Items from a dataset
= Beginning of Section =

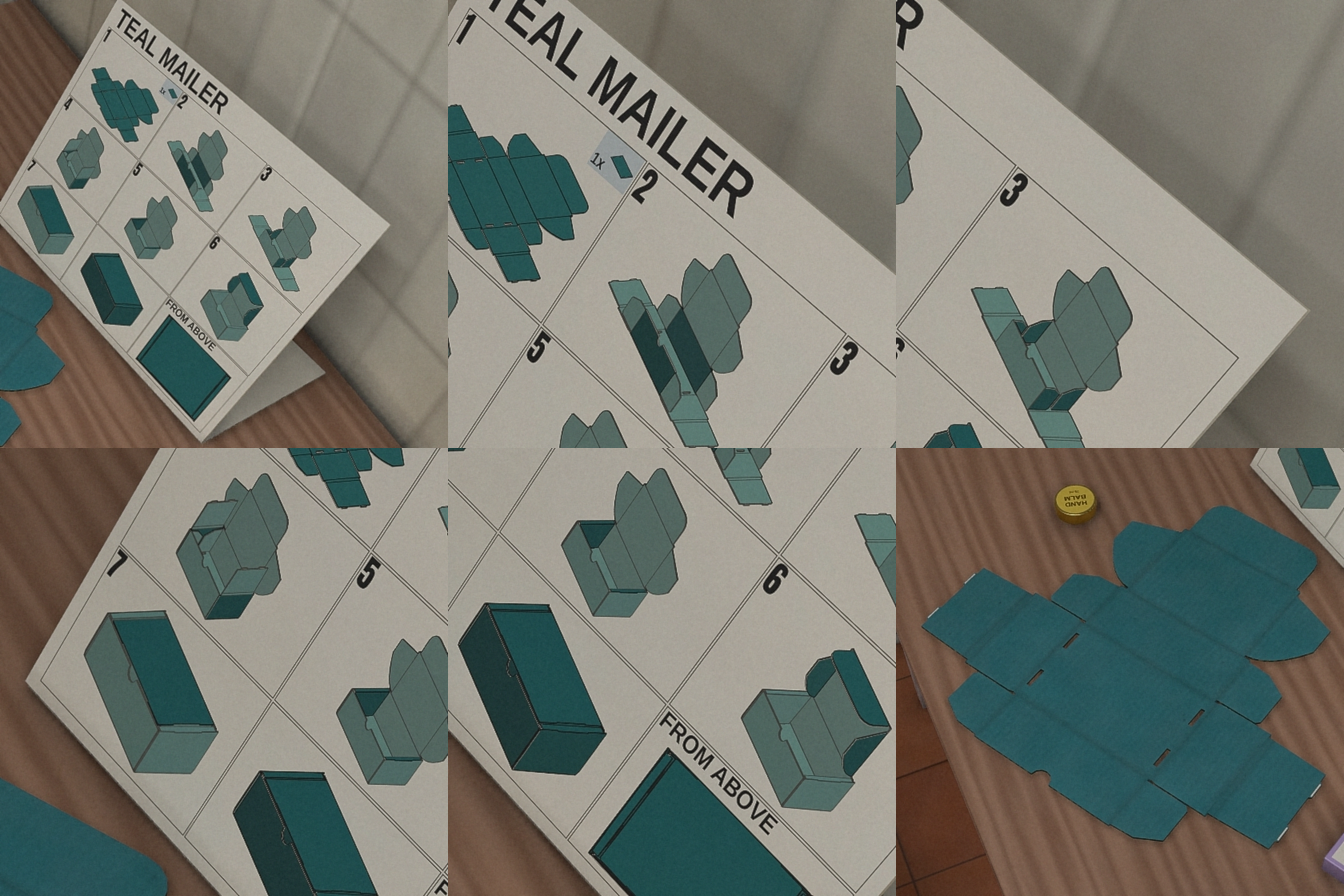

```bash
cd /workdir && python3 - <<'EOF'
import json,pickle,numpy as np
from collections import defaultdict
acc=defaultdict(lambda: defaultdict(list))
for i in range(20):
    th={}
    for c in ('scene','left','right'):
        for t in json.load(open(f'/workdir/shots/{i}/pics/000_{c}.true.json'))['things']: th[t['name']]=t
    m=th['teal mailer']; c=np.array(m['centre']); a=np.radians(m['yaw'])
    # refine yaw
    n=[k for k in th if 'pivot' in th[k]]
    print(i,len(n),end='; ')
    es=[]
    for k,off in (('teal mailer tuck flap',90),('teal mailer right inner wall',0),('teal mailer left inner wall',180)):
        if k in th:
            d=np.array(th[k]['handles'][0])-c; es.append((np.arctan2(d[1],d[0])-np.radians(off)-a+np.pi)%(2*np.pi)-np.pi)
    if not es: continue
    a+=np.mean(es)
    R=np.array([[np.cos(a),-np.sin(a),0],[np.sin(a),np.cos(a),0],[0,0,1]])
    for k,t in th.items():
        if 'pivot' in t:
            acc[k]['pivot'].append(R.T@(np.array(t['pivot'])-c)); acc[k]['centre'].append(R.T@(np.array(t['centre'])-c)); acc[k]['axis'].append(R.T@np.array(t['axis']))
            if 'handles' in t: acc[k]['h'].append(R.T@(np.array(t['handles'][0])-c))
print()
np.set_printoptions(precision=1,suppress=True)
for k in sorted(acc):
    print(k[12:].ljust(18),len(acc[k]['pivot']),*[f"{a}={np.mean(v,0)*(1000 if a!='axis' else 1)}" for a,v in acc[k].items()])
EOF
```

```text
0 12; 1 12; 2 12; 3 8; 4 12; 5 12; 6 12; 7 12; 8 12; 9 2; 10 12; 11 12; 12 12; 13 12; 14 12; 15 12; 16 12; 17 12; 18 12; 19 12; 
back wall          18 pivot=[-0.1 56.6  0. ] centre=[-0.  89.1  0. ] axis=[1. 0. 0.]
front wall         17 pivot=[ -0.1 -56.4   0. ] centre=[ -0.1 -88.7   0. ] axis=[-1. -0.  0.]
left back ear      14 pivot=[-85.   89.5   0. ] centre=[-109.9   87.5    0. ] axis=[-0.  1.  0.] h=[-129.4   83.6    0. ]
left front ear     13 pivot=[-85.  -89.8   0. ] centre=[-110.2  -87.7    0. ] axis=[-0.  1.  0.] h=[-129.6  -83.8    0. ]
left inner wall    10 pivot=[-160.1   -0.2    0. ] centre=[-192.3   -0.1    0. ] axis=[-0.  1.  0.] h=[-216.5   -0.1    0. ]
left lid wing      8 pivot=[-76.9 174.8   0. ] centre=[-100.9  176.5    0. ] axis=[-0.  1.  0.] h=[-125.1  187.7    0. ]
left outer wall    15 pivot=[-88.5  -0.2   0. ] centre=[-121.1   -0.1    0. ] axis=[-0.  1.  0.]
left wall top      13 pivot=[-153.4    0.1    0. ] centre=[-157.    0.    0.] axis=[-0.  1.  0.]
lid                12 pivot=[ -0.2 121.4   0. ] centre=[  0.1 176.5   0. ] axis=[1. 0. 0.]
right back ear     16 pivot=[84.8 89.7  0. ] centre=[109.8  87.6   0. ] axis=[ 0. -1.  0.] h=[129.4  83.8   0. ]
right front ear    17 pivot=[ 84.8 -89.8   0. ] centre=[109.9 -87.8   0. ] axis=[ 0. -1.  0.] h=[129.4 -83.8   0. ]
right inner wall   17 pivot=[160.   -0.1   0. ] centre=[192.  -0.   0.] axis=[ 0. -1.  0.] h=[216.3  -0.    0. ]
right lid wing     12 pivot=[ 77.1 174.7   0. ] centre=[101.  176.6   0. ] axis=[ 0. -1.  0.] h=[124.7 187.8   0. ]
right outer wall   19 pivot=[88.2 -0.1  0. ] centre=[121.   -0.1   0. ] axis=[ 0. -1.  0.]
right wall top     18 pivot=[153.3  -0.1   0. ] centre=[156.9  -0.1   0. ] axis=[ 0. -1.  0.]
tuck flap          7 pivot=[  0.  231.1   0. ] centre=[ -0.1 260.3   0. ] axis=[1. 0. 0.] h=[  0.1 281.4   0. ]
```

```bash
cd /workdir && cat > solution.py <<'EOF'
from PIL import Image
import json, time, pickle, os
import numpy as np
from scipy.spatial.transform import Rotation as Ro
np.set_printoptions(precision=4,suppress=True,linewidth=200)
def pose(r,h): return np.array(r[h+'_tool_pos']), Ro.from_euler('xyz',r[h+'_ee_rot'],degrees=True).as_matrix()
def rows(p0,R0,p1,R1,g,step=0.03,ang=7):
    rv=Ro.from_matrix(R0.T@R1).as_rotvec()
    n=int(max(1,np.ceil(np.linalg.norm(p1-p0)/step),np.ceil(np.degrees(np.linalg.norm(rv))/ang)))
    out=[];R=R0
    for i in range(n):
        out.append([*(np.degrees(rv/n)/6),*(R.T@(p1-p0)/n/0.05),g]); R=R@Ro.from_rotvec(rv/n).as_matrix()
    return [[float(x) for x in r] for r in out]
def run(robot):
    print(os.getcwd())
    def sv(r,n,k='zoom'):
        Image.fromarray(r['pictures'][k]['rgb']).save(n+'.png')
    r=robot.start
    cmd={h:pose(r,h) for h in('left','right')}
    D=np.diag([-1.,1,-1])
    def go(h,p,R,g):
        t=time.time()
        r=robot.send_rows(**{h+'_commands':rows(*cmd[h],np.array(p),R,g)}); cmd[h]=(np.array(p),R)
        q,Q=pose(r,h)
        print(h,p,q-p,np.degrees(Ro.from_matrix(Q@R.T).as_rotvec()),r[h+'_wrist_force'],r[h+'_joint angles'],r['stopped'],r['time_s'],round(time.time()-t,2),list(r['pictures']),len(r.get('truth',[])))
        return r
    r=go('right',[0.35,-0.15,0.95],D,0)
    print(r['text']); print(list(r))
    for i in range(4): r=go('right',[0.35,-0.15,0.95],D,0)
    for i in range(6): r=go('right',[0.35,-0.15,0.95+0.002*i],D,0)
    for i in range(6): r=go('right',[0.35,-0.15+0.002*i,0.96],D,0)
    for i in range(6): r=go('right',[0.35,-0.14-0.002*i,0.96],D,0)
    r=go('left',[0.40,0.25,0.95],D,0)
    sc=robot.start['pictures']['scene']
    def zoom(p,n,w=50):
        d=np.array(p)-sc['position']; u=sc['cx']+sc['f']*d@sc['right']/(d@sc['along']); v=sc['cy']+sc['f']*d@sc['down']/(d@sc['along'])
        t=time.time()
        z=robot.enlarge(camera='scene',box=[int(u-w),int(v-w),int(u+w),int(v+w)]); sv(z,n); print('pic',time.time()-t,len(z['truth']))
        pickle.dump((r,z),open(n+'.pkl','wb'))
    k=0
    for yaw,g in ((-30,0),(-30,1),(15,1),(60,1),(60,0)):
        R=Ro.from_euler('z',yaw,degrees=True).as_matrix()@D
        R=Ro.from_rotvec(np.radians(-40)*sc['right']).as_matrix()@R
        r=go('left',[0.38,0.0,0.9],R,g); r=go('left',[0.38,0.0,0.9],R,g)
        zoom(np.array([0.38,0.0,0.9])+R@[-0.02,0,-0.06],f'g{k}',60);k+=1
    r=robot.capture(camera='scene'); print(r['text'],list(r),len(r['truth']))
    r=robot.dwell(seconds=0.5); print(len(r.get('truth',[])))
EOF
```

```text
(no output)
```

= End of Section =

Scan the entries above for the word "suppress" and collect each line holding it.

np.set_printoptions(precision=1,suppress=True)
np.set_printoptions(precision=4,suppress=True,linewidth=200)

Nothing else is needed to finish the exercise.